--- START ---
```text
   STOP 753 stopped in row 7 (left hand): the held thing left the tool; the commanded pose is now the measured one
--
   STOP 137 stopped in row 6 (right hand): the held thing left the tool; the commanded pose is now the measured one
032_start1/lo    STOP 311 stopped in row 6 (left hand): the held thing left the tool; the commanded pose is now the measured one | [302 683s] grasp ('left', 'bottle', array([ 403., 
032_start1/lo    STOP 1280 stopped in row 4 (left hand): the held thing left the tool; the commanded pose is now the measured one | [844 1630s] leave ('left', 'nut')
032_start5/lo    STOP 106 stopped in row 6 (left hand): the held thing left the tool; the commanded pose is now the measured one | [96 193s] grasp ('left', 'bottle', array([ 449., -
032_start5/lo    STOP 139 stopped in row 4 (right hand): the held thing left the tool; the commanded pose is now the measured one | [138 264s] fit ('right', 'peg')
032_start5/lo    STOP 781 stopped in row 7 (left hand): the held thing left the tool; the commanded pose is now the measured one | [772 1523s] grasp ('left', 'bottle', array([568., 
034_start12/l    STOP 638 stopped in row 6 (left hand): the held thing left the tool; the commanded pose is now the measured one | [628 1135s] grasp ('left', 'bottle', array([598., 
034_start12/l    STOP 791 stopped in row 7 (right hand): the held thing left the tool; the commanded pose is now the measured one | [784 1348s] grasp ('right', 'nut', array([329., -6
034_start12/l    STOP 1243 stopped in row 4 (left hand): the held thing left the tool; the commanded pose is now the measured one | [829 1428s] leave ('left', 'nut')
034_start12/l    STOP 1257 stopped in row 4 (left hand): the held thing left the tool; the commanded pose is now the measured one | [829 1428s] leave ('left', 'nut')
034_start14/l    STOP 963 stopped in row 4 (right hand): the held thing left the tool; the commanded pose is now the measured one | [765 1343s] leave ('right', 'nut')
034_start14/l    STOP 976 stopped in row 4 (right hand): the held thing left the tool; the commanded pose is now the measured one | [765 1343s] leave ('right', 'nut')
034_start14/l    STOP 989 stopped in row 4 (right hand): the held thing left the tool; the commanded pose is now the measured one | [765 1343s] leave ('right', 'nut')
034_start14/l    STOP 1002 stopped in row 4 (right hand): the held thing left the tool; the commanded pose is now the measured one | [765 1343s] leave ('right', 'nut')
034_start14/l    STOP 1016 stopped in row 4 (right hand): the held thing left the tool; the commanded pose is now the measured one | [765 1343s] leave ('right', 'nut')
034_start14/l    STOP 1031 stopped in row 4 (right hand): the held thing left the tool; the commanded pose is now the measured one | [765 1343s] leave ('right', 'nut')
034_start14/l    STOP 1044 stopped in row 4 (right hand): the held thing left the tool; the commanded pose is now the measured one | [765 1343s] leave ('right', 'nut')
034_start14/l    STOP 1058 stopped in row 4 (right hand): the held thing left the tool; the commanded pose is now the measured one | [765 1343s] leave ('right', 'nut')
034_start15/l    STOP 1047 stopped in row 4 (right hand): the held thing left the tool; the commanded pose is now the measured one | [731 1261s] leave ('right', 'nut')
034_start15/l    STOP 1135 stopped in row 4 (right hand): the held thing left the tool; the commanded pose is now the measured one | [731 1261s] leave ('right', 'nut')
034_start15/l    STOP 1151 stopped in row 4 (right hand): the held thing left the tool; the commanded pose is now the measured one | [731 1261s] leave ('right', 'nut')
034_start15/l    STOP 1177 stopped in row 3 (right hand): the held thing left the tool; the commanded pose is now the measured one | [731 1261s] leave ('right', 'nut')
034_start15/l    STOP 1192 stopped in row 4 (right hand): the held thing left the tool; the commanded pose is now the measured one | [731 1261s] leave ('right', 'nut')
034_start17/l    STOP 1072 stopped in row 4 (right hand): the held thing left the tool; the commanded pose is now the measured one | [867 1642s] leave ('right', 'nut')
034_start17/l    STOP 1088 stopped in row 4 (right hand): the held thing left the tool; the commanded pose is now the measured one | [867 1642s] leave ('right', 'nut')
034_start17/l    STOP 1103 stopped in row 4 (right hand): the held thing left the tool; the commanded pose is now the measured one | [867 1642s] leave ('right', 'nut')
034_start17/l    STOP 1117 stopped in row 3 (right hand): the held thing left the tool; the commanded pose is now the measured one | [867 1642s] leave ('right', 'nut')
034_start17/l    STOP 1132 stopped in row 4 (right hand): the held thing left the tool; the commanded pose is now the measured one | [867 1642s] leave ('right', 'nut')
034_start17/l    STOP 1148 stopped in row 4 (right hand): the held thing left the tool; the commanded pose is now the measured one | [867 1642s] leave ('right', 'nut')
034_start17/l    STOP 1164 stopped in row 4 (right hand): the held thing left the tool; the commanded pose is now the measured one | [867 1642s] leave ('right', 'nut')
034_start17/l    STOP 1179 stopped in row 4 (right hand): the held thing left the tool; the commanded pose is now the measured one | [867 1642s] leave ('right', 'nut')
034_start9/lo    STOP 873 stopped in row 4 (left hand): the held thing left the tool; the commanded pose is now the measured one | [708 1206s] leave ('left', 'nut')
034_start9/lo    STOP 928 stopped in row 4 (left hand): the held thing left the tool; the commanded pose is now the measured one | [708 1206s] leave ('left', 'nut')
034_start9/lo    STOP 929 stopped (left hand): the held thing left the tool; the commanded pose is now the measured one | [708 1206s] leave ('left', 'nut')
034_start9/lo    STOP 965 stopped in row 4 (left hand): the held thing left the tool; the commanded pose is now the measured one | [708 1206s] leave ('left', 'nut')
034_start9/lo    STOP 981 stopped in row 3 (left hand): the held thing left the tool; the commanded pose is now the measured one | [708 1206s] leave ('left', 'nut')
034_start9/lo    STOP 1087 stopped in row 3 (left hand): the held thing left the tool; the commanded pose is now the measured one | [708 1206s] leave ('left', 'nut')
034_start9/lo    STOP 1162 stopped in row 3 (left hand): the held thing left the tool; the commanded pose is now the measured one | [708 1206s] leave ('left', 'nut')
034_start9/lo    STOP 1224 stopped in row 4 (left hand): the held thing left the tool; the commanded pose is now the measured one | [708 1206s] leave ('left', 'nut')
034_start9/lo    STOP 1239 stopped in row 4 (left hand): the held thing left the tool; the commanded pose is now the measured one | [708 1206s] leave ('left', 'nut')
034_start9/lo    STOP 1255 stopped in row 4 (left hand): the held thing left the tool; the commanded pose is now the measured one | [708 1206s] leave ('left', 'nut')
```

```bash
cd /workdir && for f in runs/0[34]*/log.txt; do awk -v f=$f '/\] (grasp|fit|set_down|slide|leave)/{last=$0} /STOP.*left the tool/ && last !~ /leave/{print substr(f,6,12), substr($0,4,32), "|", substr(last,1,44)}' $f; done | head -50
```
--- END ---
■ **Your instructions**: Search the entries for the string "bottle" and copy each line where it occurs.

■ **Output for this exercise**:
032_start1/lo    STOP 311 stopped in row 6 (left hand): the held thing left the tool; the commanded pose is now the measured one | [302 683s] grasp ('left', 'bottle', array([ 403., 
032_start5/lo    STOP 106 stopped in row 6 (left hand): the held thing left the tool; the commanded pose is now the measured one | [96 193s] grasp ('left', 'bottle', array([ 449., -
032_start5/lo    STOP 781 stopped in row 7 (left hand): the held thing left the tool; the commanded pose is now the measured one | [772 1523s] grasp ('left', 'bottle', array([568., 
034_start12/l    STOP 638 stopped in row 6 (left hand): the held thing left the tool; the commanded pose is now the measured one | [628 1135s] grasp ('left', 'bottle', array([598., 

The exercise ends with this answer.